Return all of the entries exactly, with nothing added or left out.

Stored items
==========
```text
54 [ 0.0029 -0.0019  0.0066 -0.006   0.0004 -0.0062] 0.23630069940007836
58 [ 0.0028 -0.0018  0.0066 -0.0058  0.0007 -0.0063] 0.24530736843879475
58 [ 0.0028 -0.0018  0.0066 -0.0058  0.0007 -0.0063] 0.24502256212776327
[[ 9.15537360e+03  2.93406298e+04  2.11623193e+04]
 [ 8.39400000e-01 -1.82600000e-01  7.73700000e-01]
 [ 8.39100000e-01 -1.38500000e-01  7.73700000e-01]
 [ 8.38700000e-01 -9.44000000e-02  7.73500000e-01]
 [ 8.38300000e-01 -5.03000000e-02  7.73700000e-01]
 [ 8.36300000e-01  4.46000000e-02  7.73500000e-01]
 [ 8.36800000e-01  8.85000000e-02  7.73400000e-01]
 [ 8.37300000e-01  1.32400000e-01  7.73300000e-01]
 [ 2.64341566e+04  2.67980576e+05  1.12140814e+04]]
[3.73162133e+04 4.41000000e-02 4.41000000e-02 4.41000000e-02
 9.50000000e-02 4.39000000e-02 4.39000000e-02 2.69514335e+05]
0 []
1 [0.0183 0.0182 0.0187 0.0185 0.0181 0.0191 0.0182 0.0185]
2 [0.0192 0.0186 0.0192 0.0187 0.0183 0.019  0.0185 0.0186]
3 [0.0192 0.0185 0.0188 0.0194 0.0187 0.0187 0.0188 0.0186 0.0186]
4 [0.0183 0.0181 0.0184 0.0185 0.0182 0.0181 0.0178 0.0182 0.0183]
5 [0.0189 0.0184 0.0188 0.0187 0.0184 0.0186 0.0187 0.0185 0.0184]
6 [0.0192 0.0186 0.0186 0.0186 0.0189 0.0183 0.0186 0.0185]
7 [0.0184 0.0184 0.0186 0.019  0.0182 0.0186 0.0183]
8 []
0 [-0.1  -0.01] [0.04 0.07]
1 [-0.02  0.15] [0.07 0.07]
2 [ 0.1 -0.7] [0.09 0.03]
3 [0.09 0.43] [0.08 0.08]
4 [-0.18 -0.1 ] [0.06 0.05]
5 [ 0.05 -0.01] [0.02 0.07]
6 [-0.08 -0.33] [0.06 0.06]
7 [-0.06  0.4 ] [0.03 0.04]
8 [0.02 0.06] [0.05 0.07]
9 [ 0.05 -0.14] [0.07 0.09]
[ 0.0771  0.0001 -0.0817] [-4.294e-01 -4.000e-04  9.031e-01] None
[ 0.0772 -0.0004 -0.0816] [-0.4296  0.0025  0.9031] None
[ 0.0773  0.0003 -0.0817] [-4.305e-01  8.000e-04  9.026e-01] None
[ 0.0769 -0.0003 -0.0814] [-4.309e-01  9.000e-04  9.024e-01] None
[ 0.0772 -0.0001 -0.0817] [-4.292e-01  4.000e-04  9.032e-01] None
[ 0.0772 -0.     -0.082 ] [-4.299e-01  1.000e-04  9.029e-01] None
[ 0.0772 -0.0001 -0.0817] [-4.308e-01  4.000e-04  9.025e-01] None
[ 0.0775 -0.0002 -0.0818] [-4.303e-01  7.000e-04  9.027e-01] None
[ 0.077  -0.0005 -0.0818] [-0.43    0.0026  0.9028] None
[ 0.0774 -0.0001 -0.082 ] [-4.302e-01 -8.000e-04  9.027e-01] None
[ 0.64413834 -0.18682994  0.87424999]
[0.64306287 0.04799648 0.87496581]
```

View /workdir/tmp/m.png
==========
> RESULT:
```text
54 [ 0.0029 -0.0019  0.0066 -0.006   0.0004 -0.0062] 0.23630069940007836
58 [ 0.0028 -0.0018  0.0066 -0.0058  0.0007 -0.0063] 0.24530736843879475
58 [ 0.0028 -0.0018  0.0066 -0.0058  0.0007 -0.0063] 0.24502256212776327
[[ 9.15537360e+03  2.93406298e+04  2.11623193e+04]
 [ 8.39400000e-01 -1.82600000e-01  7.73700000e-01]
 [ 8.39100000e-01 -1.38500000e-01  7.73700000e-01]
 [ 8.38700000e-01 -9.44000000e-02  7.73500000e-01]
 [ 8.38300000e-01 -5.03000000e-02  7.73700000e-01]
 [ 8.36300000e-01  4.46000000e-02  7.73500000e-01]
 [ 8.36800000e-01  8.85000000e-02  7.73400000e-01]
 [ 8.37300000e-01  1.32400000e-01  7.73300000e-01]
 [ 2.64341566e+04  2.67980576e+05  1.12140814e+04]]
[3.73162133e+04 4.41000000e-02 4.41000000e-02 4.41000000e-02
 9.50000000e-02 4.39000000e-02 4.39000000e-02 2.69514335e+05]
0 []
1 [0.0183 0.0182 0.0187 0.0185 0.0181 0.0191 0.0182 0.0185]
2 [0.0192 0.0186 0.0192 0.0187 0.0183 0.019  0.0185 0.0186]
3 [0.0192 0.0185 0.0188 0.0194 0.0187 0.0187 0.0188 0.0186 0.0186]
4 [0.0183 0.0181 0.0184 0.0185 0.0182 0.0181 0.0178 0.0182 0.0183]
5 [0.0189 0.0184 0.0188 0.0187 0.0184 0.0186 0.0187 0.0185 0.0184]
6 [0.0192 0.0186 0.0186 0.0186 0.0189 0.0183 0.0186 0.0185]
7 [0.0184 0.0184 0.0186 0.019  0.0182 0.0186 0.0183]
8 []
0 [-0.1  -0.01] [0.04 0.07]
1 [-0.02  0.15] [0.07 0.07]
2 [ 0.1 -0.7] [0.09 0.03]
3 [0.09 0.43] [0.08 0.08]
4 [-0.18 -0.1 ] [0.06 0.05]
5 [ 0.05 -0.01] [0.02 0.07]
6 [-0.08 -0.33] [0.06 0.06]
7 [-0.06  0.4 ] [0.03 0.04]
8 [0.02 0.06] [0.05 0.07]
9 [ 0.05 -0.14] [0.07 0.09]
[ 0.0771  0.0001 -0.0817] [-4.294e-01 -4.000e-04  9.031e-01] None
[ 0.0772 -0.0004 -0.0816] [-0.4296  0.0025  0.9031] None
[ 0.0773  0.0003 -0.0817] [-4.305e-01  8.000e-04  9.026e-01] None
[ 0.0769 -0.0003 -0.0814] [-4.309e-01  9.000e-04  9.024e-01] None
[ 0.0772 -0.0001 -0.0817] [-4.292e-01  4.000e-04  9.032e-01] None
[ 0.0772 -0.     -0.082 ] [-4.299e-01  1.000e-04  9.029e-01] None
[ 0.0772 -0.0001 -0.0817] [-4.308e-01  4.000e-04  9.025e-01] None
[ 0.0775 -0.0002 -0.0818] [-4.303e-01  7.000e-04  9.027e-01] None
[ 0.077  -0.0005 -0.0818] [-0.43    0.0026  0.9028] None
[ 0.0774 -0.0001 -0.082 ] [-4.302e-01 -8.000e-04  9.027e-01] None
[ 0.64413834 -0.18682994  0.87424999]
[0.64306287 0.04799648 0.87496581]
```

View /workdir/tmp/m.png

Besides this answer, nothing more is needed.